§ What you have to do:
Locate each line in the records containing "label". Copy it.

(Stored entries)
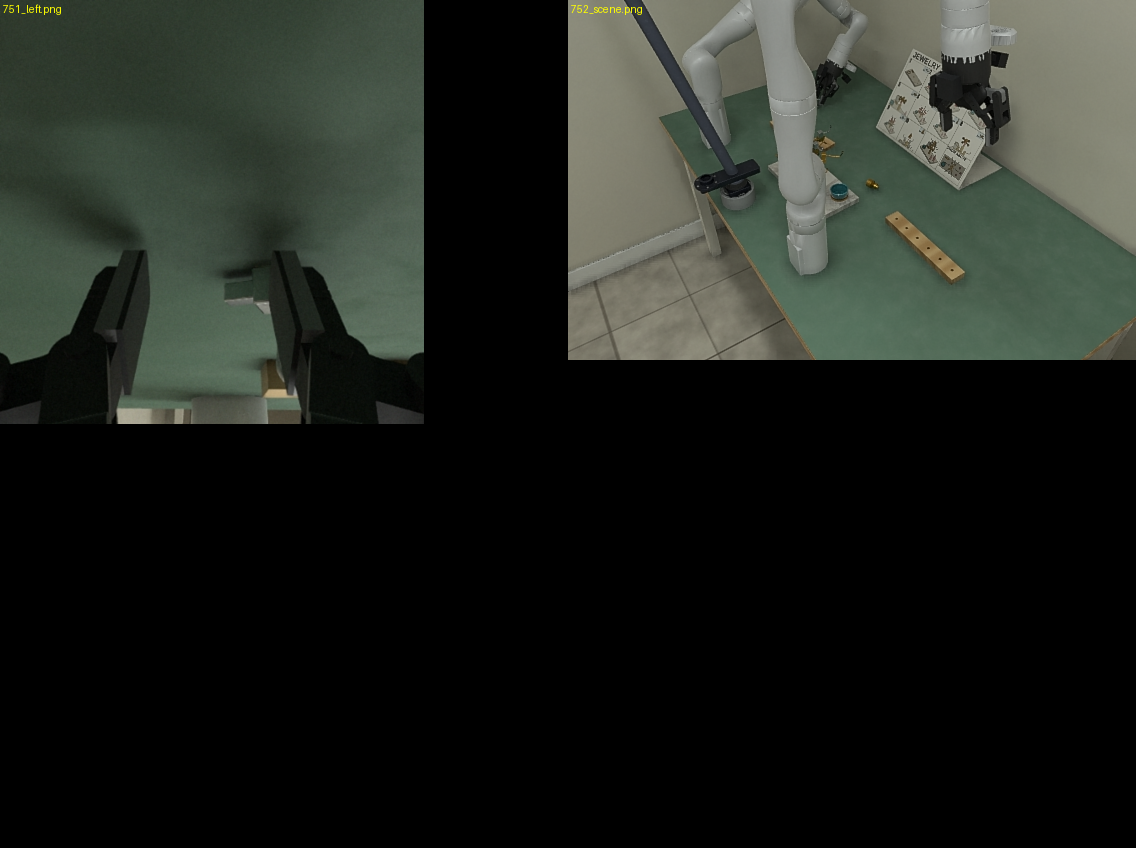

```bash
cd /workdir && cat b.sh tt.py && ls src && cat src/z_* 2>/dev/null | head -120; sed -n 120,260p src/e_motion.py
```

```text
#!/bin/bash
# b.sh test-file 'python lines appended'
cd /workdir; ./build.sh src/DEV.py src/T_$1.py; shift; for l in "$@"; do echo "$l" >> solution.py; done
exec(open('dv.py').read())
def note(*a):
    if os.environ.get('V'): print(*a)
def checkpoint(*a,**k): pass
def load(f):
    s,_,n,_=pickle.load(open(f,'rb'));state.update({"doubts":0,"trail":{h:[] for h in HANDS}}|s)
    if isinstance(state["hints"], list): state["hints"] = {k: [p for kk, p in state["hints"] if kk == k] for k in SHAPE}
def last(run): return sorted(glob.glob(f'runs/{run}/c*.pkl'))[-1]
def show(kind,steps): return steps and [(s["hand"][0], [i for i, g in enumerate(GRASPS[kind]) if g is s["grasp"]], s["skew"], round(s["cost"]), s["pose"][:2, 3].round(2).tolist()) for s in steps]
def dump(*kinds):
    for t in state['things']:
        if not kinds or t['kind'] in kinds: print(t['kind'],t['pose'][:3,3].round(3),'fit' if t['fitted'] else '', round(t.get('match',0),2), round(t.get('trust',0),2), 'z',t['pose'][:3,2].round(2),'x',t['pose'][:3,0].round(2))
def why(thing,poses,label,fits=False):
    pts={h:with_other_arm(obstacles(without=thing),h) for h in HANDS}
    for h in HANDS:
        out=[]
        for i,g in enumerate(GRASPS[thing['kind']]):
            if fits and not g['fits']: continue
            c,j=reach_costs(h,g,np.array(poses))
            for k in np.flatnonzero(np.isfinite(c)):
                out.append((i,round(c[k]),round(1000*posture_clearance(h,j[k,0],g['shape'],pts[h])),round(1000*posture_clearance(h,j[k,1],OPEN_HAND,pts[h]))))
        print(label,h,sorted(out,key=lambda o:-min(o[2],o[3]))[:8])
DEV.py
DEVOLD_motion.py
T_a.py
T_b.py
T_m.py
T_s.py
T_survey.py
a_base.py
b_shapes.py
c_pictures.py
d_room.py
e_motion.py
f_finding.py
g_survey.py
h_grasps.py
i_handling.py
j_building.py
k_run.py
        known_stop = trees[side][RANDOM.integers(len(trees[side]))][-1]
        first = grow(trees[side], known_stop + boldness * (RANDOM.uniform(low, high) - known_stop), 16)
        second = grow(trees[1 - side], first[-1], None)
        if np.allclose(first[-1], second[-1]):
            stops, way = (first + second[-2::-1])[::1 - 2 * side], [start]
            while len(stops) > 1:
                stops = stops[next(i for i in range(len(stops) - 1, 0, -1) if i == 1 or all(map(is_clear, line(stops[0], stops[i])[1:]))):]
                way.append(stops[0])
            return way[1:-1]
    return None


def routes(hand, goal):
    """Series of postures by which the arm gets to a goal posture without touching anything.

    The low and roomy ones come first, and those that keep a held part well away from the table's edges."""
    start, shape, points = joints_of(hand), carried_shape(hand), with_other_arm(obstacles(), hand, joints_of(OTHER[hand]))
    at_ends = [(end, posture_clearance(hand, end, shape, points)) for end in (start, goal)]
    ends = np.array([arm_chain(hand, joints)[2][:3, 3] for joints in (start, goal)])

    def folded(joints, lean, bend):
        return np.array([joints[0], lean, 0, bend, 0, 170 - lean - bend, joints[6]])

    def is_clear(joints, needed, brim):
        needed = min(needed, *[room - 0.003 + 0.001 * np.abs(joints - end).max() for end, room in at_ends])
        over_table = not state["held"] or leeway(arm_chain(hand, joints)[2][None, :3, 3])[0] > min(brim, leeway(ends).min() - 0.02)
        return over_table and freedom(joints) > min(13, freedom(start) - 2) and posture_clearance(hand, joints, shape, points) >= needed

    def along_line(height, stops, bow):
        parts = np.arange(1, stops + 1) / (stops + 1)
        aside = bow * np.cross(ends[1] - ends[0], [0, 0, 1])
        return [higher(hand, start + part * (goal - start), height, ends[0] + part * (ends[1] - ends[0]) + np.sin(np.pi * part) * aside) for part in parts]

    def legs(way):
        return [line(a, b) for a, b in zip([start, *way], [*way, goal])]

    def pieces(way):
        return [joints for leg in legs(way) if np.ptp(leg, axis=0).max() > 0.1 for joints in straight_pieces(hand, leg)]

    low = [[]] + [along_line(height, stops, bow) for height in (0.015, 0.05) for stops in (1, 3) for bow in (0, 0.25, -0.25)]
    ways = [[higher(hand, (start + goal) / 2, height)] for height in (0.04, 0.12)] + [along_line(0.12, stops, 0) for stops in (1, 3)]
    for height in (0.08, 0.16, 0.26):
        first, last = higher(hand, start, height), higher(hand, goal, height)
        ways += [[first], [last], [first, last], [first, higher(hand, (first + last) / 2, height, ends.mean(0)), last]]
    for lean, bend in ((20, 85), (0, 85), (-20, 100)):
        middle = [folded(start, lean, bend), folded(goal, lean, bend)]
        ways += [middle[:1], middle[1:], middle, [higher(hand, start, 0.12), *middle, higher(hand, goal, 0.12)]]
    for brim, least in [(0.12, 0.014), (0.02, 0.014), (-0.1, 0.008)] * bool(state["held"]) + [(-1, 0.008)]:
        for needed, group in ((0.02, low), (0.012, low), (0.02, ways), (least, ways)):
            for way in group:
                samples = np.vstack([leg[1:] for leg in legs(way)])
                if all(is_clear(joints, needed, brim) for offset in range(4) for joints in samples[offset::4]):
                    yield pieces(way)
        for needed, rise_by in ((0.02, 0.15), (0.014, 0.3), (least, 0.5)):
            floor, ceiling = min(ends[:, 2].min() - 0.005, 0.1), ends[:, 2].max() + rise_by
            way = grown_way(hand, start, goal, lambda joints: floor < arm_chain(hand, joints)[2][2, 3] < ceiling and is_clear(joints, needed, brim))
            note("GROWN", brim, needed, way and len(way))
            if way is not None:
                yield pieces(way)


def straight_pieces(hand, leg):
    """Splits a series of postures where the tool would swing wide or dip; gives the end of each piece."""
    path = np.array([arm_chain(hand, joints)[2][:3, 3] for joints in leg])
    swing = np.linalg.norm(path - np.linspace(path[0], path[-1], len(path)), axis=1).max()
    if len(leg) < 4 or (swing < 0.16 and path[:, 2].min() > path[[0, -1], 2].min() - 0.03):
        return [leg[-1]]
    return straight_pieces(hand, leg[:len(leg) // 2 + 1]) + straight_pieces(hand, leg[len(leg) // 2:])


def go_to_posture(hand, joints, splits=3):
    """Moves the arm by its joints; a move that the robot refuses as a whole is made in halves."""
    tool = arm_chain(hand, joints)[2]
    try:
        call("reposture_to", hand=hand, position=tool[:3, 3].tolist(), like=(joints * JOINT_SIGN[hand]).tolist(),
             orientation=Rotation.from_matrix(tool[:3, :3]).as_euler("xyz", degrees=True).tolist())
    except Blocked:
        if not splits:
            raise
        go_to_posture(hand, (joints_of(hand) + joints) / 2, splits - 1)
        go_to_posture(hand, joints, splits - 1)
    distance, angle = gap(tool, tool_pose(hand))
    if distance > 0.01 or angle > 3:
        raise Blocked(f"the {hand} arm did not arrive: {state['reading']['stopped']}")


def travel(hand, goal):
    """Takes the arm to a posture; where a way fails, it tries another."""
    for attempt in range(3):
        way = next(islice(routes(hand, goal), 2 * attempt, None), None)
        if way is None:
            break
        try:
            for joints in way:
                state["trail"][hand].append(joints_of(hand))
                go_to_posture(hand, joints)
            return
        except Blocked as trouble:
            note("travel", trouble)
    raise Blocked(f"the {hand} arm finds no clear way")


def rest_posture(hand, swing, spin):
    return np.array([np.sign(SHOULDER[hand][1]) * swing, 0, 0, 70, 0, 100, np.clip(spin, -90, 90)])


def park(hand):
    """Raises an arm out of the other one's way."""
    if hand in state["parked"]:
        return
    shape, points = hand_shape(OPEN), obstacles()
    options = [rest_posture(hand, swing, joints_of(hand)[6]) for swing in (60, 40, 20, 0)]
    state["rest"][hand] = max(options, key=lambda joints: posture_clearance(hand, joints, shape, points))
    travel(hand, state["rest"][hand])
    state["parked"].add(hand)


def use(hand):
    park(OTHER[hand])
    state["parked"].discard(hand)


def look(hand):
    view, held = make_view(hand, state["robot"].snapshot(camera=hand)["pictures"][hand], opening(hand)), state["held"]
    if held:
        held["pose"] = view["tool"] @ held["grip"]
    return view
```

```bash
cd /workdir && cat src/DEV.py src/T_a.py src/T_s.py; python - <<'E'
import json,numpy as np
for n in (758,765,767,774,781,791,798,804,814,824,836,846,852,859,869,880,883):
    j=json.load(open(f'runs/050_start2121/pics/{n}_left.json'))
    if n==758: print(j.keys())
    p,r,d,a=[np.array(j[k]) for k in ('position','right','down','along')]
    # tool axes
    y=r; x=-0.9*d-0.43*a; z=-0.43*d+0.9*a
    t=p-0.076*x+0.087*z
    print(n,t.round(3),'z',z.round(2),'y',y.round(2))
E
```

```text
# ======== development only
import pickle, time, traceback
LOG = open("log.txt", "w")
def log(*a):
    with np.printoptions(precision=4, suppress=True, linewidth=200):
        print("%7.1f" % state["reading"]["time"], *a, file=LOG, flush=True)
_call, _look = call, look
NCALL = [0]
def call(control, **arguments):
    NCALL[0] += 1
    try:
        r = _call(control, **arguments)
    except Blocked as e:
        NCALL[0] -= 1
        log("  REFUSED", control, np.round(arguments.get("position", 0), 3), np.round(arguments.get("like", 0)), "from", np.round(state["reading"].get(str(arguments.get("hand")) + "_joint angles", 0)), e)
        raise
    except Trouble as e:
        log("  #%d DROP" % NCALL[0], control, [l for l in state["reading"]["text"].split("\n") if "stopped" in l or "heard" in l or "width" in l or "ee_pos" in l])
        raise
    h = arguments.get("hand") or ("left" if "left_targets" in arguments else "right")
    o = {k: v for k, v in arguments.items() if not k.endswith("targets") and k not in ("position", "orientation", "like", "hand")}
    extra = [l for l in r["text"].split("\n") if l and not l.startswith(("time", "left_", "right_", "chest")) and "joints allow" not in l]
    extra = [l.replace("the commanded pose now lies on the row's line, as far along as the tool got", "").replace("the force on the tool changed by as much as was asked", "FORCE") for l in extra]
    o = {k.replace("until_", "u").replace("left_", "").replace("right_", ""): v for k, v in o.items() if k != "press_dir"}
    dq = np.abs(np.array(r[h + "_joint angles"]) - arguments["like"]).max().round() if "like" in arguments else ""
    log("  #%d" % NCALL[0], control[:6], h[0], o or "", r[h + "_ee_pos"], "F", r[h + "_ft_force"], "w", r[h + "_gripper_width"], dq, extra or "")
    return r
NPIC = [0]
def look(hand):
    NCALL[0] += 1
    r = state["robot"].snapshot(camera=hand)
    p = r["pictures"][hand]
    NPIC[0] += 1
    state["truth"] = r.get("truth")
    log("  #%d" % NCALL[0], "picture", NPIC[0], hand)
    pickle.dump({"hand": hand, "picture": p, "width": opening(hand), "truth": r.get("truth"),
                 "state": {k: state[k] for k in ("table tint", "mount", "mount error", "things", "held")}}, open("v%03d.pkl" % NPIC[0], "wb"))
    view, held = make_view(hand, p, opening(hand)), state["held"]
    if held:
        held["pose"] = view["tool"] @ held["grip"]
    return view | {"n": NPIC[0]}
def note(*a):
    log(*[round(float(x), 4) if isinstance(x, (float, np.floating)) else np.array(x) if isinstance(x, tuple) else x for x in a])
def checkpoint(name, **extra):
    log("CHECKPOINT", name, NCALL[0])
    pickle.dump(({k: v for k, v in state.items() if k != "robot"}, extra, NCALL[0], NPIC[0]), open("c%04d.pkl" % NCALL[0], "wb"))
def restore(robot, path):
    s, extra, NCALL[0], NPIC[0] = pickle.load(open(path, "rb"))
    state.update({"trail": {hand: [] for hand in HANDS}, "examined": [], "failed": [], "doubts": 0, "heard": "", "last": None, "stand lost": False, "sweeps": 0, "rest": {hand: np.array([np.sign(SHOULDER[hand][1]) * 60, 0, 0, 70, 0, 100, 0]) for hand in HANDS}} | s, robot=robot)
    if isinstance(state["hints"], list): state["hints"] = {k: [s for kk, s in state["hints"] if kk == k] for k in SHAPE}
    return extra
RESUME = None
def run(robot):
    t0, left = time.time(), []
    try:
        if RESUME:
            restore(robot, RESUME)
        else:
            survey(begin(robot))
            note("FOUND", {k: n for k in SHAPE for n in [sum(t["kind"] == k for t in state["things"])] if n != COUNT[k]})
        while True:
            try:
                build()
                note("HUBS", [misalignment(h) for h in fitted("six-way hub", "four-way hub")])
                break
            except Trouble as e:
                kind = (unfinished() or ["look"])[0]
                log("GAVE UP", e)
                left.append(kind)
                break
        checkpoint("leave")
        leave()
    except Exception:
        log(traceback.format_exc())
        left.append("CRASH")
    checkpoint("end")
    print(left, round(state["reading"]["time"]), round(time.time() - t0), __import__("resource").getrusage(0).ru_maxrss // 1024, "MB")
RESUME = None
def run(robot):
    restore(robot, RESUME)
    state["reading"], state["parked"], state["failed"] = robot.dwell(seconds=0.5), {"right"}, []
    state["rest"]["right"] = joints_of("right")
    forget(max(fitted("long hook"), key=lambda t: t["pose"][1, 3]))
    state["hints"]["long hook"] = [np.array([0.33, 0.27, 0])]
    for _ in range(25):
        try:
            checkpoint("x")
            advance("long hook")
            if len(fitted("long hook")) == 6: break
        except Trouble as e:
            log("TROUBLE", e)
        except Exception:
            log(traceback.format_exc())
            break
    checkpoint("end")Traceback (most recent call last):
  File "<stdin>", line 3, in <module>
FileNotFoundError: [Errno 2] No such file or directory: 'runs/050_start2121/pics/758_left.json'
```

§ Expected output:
def why(thing,poses,label,fits=False):
        print(label,h,sorted(out,key=lambda o:-min(o[2],o[3]))[:8])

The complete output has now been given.